もうひとつ、とても大切なのは、限界に達する前にその選択肢を提供すること。不安、興奮、攻撃的行動いずれも、その対象となるもの(他犬や他人、バイク、鳥など)と、どのくらいの距離になると、体を固くしたり、見つめはじめるかを観察してください。その距離がそのコにとっての限界なのです。吠えたり、興奮したりするのは、限界を越えた状態です。限界を超えてから別の選択肢を提供しても、その選択肢は選択されることはないと考えましょう。限界とは自分をコントロールできない状況なのです。

「食べる」や「おもちゃで遊ぶ」が別の選択肢であると判断するのは、あくまで「犬」です。なので、別の選択肢だと気づくまで、根気よくエクササイズを繰り返し、続ける必要があります。

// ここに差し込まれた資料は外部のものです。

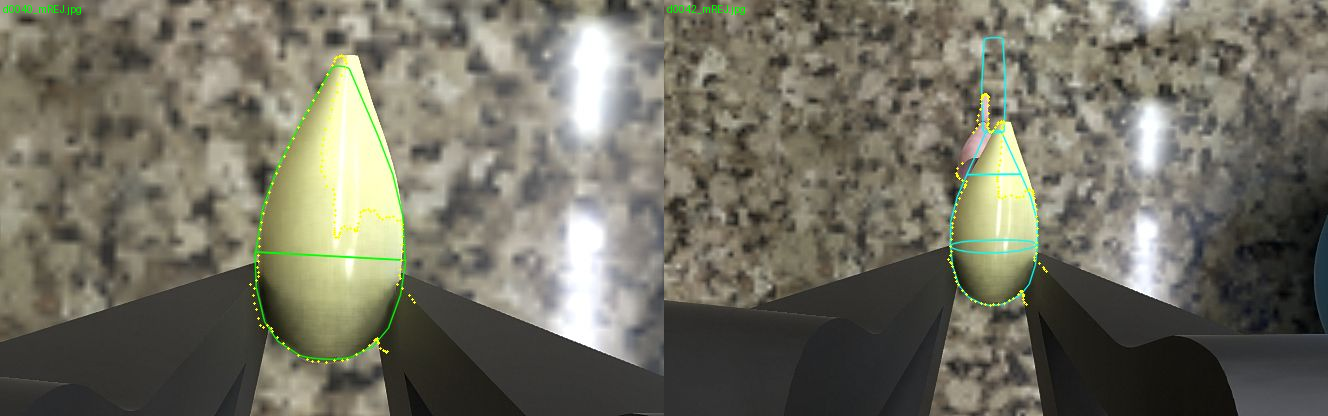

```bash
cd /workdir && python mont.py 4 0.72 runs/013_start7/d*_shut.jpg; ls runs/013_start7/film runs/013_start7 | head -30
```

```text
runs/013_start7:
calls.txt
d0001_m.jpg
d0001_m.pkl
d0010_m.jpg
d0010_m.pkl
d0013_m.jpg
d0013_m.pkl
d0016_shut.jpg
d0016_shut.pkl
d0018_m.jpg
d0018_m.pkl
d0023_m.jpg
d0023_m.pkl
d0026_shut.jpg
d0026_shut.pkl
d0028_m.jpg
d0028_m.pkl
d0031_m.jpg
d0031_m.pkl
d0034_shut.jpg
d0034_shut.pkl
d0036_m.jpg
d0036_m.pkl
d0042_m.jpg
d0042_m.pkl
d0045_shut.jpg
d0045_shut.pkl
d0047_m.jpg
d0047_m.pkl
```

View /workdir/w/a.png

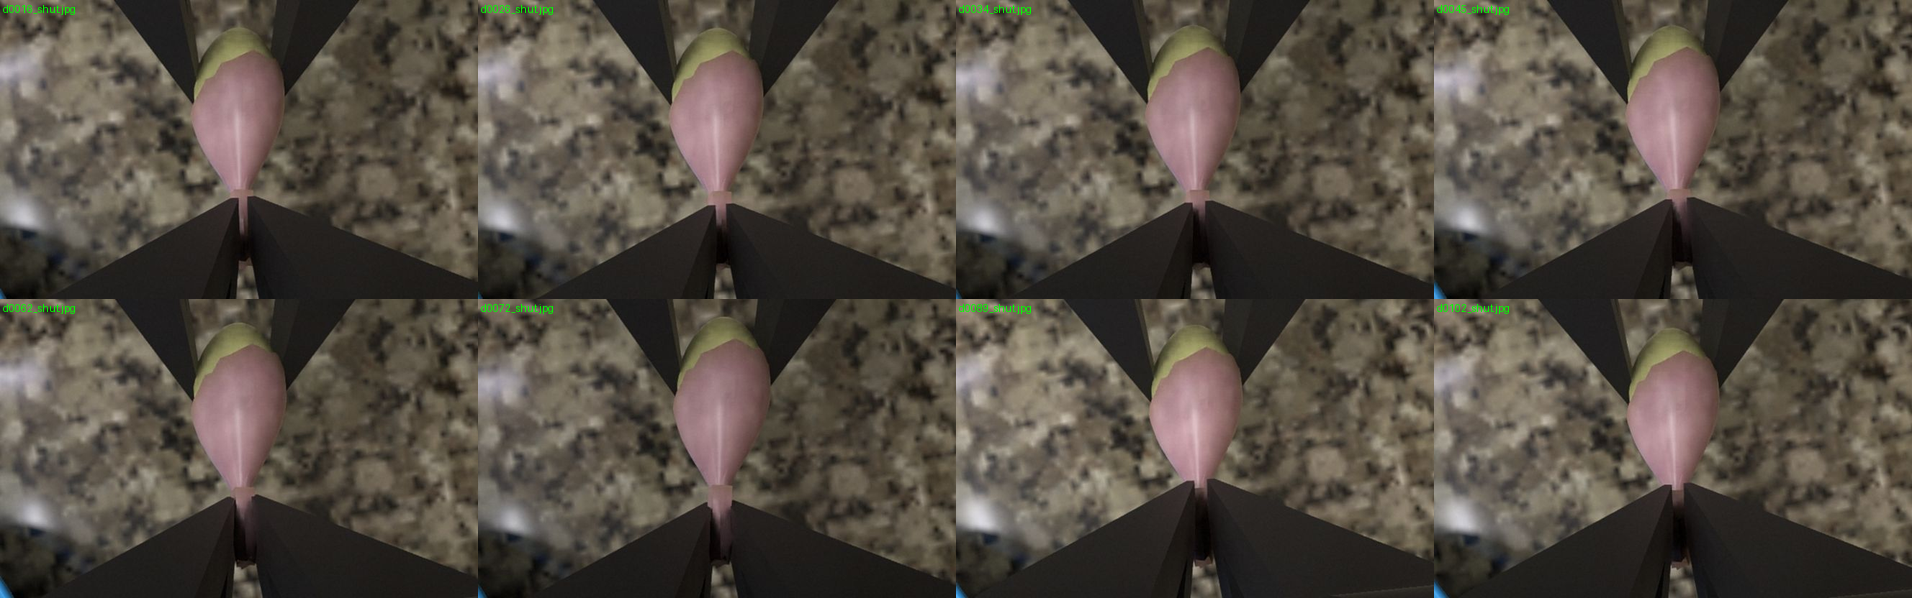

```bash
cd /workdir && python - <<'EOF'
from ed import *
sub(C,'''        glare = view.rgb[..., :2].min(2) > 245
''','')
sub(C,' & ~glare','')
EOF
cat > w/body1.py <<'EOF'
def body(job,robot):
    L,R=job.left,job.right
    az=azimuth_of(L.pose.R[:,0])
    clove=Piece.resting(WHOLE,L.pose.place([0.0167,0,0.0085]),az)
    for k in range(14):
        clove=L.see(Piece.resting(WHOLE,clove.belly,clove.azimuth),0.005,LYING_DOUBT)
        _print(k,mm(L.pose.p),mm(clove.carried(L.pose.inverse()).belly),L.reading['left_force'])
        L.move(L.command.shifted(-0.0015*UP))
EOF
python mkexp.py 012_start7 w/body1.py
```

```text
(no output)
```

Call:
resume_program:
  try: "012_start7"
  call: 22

依存症という視点から見ることで見えてくる適切な対処方法

今回は、人の依存症に照らし合わせて、強い内的報酬の出る「吠え」や「興奮」、「攻撃的な行動」の行動改善の方法についてお伝えしました。そうした行動に対して、必要なのは叱ることや罰することではなく、別の選択肢を与えることだと、感じていただけましたでしょうか。

好きが原因の興奮も改善を

前の記事のイラストの中にも登場しているように、他犬を見ると興奮してリードをひっぱり向っていくワンちゃんに対して、「ワンちゃんが好きなのねー」とぐいぐい引っ張る犬の思うがままに他犬へと向わせている光景をよく見掛けます。「他犬依存症かも…」という視点で見てみてください。どうでしょう。お酒好きだもんね。飲みたいの。じゃあ買ってあげるわねー。あらまた飲みたいの。…と、アルコール依存症の娘や息子にせっせとお酒を運んでいるのと同じですよね。恐ろしい光景に見えてきませんか。飼い主さんが、執着や依存を支援してしまっている状態。体や社会生活への悪い影響よりも、「好きだから」を優先させて、好きなものを提供することは賢明な選択ではありませんよね。理由が好きであろうと不安であろうと興奮に変わりありません。行き過ぎる興奮や興奮状態が続くことは、犬の体のためにも好ましいことではありません。好きがベースの興奮も、今回ご紹介したアプローチで改善していきましょう。他犬にあいさつしたいコなら、落ち着いていられたら、そのご褒美としてご挨拶をさせてもらうといいでしょう。また、挨拶の終わりは、犬ではなく飼い主が決めるようにしましょう。先を見据えた安全の判断ができる飼い主さんですから、状況や環境を管理する責任は飼い主さんにあります。

誰でも依存症になる

私たちも、チョコレートやケーキ、ショッピングやメールなど、必要ではないと気づいていながら、辞めようと思いながらも、ついやってしまうことはありますよね。誰でも多少なりとも何かに依存していますよね。それに、きっかけさえあれば、それがエスカレートしてしまう可能性は誰でも持っています。犬たちも同じです。すれ違う犬すれ違う犬に興奮してしまう犬も、特殊なコや悪いコではないこともご理解いただけたらと思います。

まずは環境マネージメントから

行動は繰り返すことで習慣化します。歩き方や箸の持ち方、字の書き方を変えるのは難しいですよね。習慣化したことは変えにくくなります。なので、望ましくない行動はさせないこと、させる環境を作らないことがもっとも大切です。他犬に激しく反応してしまうなら、他犬があまりいないルートや時間帯でお散歩する。トレーニングだけではなく、そうした、環境マネージメント(管理)もとても大切です。まずはそこから。トレーニングを重ねて、マネージメントの割合を少しずつ減らしていことを目指していきましょう!